Monday, April 11, 2011

Vegan Pot Roast & Gravy


I really wanted to make yorkshire puddings and I remembered seeing this vegan pot roast recipe in Vegan Vittles. A perfect pair with my beloved yorkshires! Both E and I loved the gravy, though it was more pureed vegetables with some flavourings than a traditional gravy. As for the pot roast, it was okay but very spongey. I like seitan but prefer it to be more solid and chewy, like this baked seitan. Though the sponginess could be my mistake - I may have over-kneaded it. Regardless, it was still an exciting food experience as I've never had vegan pot roast! And I've only made gravy once. I'll try and make the gravy again without the pot roast.


So far I've tried two other recipes from Vegan Vittles - chickpeas a la king and barbecued buffalo zings. The buffalo zings were okay, but I wasn't a fan of the chickpeas a la king. I've yet to try a vegan cream sauce I've liked, except one that used coconut milk (from How It All Vegan!). I think it's because the nondairy milk I use is always soymilk which has a pronounced flavour. Anyway if you're familiar with Vegan Vittles, please let me know your favourite recipes!

If this sounds good, you might also like:
Udon Noodles with Peanut Sauce and Seitan
Baked Seitan
Puttanesca Tofu
Chickpea Cutlets

Vegan Pot Roast & Gravy
Adapted from Vegan Vittles

Dry Ingredients
1 1/2 cups vital wheat gluten
1/4 cup nutritional yeast flakes
1/2 tsp garlic powder
1/2 tsp onion powder

Liquid Ingredients
1 cup water
3 tbsp reduced sodium soy sauce

Oil for Cooking
3 tbsp olive oil

Vegetables
2 medium onions, coarsely chopped
2 medium carrots, peeled and thinly sliced

Cooking Broth
2 1/2 cups vegetable broth
2 tbsp tomato paste
2 tbsp rd wine vinegar
1 1/2 tbsp reduced sodium soy sauce
1/2 tsp dried thyme
1 clove garlic, minced
1 bay leaf

For the dry ingredients: Place all of the dry ingredients in a large bowl, and stir with a whisk until well combined.

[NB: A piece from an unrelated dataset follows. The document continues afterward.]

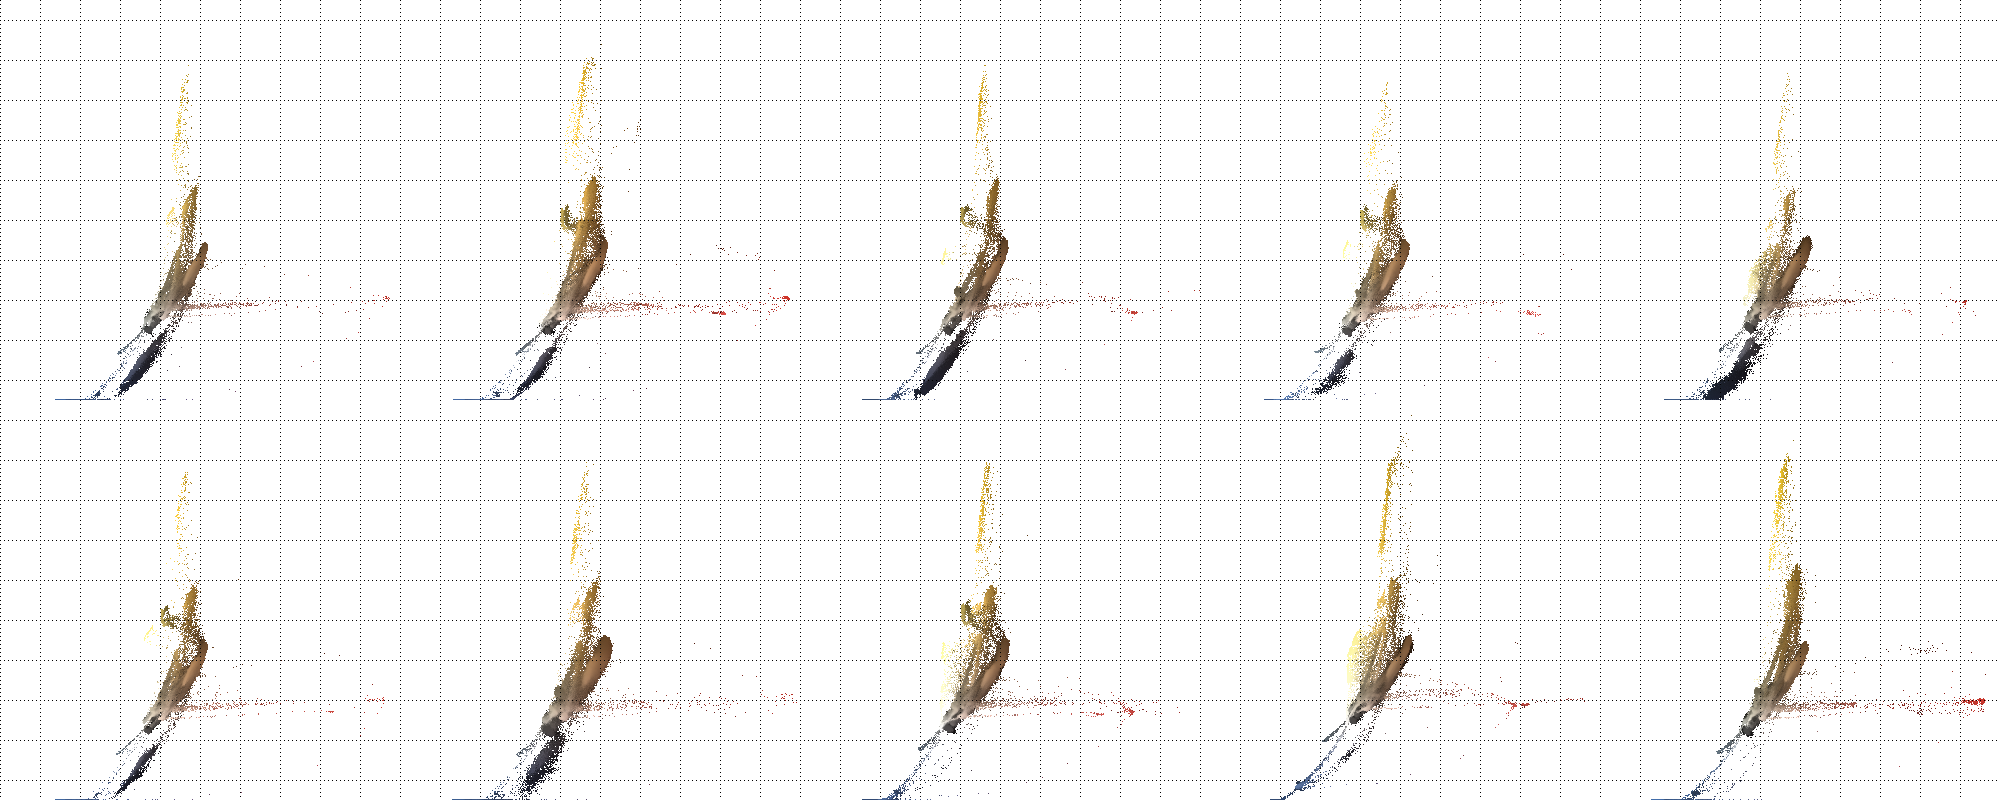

For the liquid ingredients: Place all of the liquid ingredients in a small bowl, and stir until well combined. Pour into the dry ingredients, and mix well with a wooden spoon. If there is still flour around the edges, add a small amount of additional water (1-2 tablespoons only). You should now have a large, firm, spongy mass of gluten in the bowl.

Knead the gluten directly in the bowl for about 30 seconds only, just to blend. (Do not add any more flour. Kneading any longer than this will make the gluten fluffy, spongy, and breadlike, rather than dense, chewy, and meat-like.) Form into a loaf, and return it to the bowl.

Place 2 tablespoons of the olive oil in a large, heavy pot, and place over medium-high heat. When hot, add the gluten loaf and brown it evenly on all sides, taking care that it does not stick to the sides of the pot. Transfer the roast back to the large bowl and set aside.

For the vegetables: Pour the remaining 1 tablespoon olive oil into the pot and place over medium-high heat. When hot, add the onions and cook and stir for 15-20 minutes, or until they are lightly browned and starting to caramelize. Watch closely and adjust the heat as necessary so they do not burn. Add the carrots, and cook and stir until they are softened, about 5 minutes longer.

Add the broth, tomato paste, vinegar, soy sauce, thyme, garlic and bay leaf, bring to a boil. Return the roast to the pot and turn the heat down to medium-low. Partially cover the pot (tilt the lid so there is room for steam to escape) and simmer for 1 1/2 hours. Maintain the heat so that the liquid barely simmers, and turn the roast over about every 30 minutes.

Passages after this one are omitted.